Apocalipse 13:18. Este versículo é um enigma apocalíptico típico (cf. Mt 24:15). Seiscentos e sessenta e seis é um número duplamente triangular, o que é muito raro; embora a maioria dos leitores antigos não soubesse disso, alguns podem ter notado, dado o interesse pitagórico e de outros em números especiais. Também foi considerado uma paródia do número divino, sete, dado o uso de sete do Apocalipse e outras paródias demoníacas do divino no Apocalipse. Os estudiosos costumam recorrer a outra explicação. “Contar um nome” ou palavra era uma prática fácil em grego e hebraico, que usava letras como números específicos (professores judeus posteriores costumavam brincar com os valores numéricos das palavras; essa forma de cálculo era conhecida como gematria). Muitas propostas engenhosas foram feitas para o significado de “666”; Irineu, um estudioso cristão do século II, listou entre as possibilidades “Lateinos” (Roma como o reino final). Embora o termo possa ser transliterado para letras hebraicas de mais de uma maneira, therion, “besta”, pode ser soletrado em hebraico de modo a resultar em “666”. Isso pode ser mais do que coincidência (embora alguém possa se perguntar por que o Apocalipse trataria o número literal de “besta” como um enigma). Pode-se também transliterar theriou, “da besta”, como “616”, uma variante textual em Apocalipse 13:18. (A variante, no entanto, perde a conexão potencial com o número sete ou números triangulares.)
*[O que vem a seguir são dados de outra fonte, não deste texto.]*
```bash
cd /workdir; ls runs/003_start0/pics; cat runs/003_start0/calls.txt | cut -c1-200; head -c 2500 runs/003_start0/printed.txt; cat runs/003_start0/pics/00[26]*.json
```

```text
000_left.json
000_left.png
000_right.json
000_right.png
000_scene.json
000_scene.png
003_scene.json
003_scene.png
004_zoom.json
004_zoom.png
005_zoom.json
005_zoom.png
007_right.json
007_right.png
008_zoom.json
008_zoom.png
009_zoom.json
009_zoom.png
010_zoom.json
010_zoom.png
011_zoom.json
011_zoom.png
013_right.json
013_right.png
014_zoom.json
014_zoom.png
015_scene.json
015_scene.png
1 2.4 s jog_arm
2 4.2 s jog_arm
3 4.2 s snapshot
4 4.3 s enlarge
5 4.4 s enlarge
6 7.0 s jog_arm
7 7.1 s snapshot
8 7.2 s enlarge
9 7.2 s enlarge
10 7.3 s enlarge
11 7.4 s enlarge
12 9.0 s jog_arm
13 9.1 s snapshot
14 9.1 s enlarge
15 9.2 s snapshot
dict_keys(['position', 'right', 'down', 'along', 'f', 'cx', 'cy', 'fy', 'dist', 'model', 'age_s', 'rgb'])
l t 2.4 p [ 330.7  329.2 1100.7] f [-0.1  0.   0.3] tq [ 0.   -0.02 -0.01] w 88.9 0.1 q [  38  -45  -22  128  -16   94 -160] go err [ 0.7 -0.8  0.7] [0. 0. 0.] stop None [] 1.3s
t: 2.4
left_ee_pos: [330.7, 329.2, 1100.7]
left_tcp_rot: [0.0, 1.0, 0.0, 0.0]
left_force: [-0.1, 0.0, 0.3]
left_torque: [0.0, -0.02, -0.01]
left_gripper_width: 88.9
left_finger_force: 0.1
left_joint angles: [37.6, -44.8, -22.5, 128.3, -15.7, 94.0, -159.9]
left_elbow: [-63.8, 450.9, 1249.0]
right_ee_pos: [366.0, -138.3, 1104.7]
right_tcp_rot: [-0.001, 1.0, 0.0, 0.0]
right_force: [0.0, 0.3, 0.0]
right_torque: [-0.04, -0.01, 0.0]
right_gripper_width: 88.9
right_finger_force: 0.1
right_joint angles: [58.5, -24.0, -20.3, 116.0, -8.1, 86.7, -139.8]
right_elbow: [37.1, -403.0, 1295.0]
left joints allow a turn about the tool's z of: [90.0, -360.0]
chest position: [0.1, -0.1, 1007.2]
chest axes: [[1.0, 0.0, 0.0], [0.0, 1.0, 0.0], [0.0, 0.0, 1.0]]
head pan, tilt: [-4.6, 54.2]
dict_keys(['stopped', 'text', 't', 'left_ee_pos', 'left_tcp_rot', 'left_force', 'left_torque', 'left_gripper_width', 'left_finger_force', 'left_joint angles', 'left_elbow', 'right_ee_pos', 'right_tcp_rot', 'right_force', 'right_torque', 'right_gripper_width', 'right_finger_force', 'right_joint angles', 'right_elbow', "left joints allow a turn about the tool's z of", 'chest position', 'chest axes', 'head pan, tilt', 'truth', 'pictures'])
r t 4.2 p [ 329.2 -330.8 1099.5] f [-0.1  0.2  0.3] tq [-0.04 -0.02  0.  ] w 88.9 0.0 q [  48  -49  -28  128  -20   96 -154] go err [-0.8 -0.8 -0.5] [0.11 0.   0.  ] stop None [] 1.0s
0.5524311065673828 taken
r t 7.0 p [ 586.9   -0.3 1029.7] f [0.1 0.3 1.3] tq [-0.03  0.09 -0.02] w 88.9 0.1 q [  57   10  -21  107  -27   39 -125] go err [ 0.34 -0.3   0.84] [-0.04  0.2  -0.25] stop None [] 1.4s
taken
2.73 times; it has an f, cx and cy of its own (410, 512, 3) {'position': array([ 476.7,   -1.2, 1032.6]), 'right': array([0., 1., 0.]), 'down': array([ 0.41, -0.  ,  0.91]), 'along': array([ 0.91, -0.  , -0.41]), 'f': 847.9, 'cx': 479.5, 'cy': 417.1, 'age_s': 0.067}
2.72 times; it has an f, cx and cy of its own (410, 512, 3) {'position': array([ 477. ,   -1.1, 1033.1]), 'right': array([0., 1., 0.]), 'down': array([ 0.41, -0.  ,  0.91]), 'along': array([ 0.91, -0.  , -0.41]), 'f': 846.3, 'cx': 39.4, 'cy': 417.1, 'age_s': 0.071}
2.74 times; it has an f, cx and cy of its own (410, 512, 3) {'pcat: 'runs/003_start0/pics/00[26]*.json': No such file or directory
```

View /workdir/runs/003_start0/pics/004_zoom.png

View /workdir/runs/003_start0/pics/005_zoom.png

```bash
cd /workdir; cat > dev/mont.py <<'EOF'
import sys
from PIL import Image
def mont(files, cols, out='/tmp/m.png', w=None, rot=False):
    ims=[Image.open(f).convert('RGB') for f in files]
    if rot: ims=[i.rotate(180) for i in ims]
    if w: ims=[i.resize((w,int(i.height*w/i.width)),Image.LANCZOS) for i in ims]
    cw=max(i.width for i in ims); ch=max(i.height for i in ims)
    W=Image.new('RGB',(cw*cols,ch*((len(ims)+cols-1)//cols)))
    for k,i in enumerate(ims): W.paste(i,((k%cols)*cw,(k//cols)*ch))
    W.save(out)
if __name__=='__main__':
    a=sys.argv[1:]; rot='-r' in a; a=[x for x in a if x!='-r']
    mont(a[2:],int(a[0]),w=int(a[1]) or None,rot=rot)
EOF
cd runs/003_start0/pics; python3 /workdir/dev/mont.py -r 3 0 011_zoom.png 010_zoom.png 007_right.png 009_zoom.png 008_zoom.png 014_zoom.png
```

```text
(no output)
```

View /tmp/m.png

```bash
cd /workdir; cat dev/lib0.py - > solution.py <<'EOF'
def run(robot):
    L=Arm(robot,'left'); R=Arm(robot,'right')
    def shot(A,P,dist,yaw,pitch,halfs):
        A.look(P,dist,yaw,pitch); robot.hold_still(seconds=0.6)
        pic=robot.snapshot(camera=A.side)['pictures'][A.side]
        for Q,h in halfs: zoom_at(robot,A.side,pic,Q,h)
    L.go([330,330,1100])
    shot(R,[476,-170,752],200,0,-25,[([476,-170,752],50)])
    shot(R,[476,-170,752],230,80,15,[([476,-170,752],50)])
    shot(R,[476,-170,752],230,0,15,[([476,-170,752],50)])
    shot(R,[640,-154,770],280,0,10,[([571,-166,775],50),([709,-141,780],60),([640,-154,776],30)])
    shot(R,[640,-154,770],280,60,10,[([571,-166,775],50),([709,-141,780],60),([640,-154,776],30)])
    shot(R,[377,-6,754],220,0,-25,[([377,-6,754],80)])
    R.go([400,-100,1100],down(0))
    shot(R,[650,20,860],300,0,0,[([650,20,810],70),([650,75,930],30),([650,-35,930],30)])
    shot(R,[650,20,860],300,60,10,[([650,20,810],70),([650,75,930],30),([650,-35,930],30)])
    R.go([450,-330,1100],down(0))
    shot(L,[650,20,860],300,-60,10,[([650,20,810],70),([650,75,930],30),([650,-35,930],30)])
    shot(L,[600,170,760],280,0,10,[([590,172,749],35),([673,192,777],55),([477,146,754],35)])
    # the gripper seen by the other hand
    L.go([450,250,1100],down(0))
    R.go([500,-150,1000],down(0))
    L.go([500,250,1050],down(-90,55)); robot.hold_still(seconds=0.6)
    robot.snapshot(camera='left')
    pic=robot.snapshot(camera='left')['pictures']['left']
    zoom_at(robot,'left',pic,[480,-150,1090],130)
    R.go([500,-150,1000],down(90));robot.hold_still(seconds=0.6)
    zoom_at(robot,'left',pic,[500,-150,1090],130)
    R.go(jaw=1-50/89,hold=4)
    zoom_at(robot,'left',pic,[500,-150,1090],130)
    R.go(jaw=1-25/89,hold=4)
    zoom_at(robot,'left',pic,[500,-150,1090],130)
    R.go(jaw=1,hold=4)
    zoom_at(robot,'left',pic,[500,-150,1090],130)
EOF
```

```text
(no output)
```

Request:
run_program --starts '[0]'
Mas uma das propostas mais populares entre os estudiosos é “Nero César”. Embora seu nome chegue a 1.005 em grego (o que teria sido óbvio, porque um jogo de palavras familiar com aquele número de seu nome circulou por todo o império), seu nome sai como “666” se transliterado para o hebraico. Se João pretende fazer uma alusão a Nero aqui (ver comentário em 13:1-10), ou ele espera que seus leitores saibam mudar para as letras hebraicas (provavelmente com a ajuda de membros mais habilidosos da congregação), ou ele e eles tiveram já usou “666” desta maneira. Algumas fontes cristãs antigas realmente sugerem que essa interpretação já era conhecida. A outra grafia possível resulta em 616 - que é uma variante textual para Apocalipse 13:18, como se os escribas soubessem a resposta ao enigma, mas calculassem a grafia de forma diferente. (Este cálculo requer o uso da pronúncia grega Neron-Kaisar em letras hebraicas, com valores numéricos hebraicos apropriados: N = 50, r = 200, n = 6, K = 100, s = 60, r = 200. O hebraico usava apenas consoantes. Os Oráculos Sibilinos, um documento judaico composto em grego, faz sua gematria em grego, não em hebraico; a maioria de seus leitores teria sido capaz de ler apenas o primeiro, sendo incapazes mesmo de transliterar um nome em letras hebraicas adequadas. Estudiosos judeus que usavam o hebraico incorporaram muitos empréstimos gregos, mas os leitores de João precisariam de alguma ajuda ou conhecimento prévio para discernir seu ponto.) Se esta é a explicação correta, ou parte dela, ajuda a explicar a imagem do governante falecido retornando em 17:9- 11.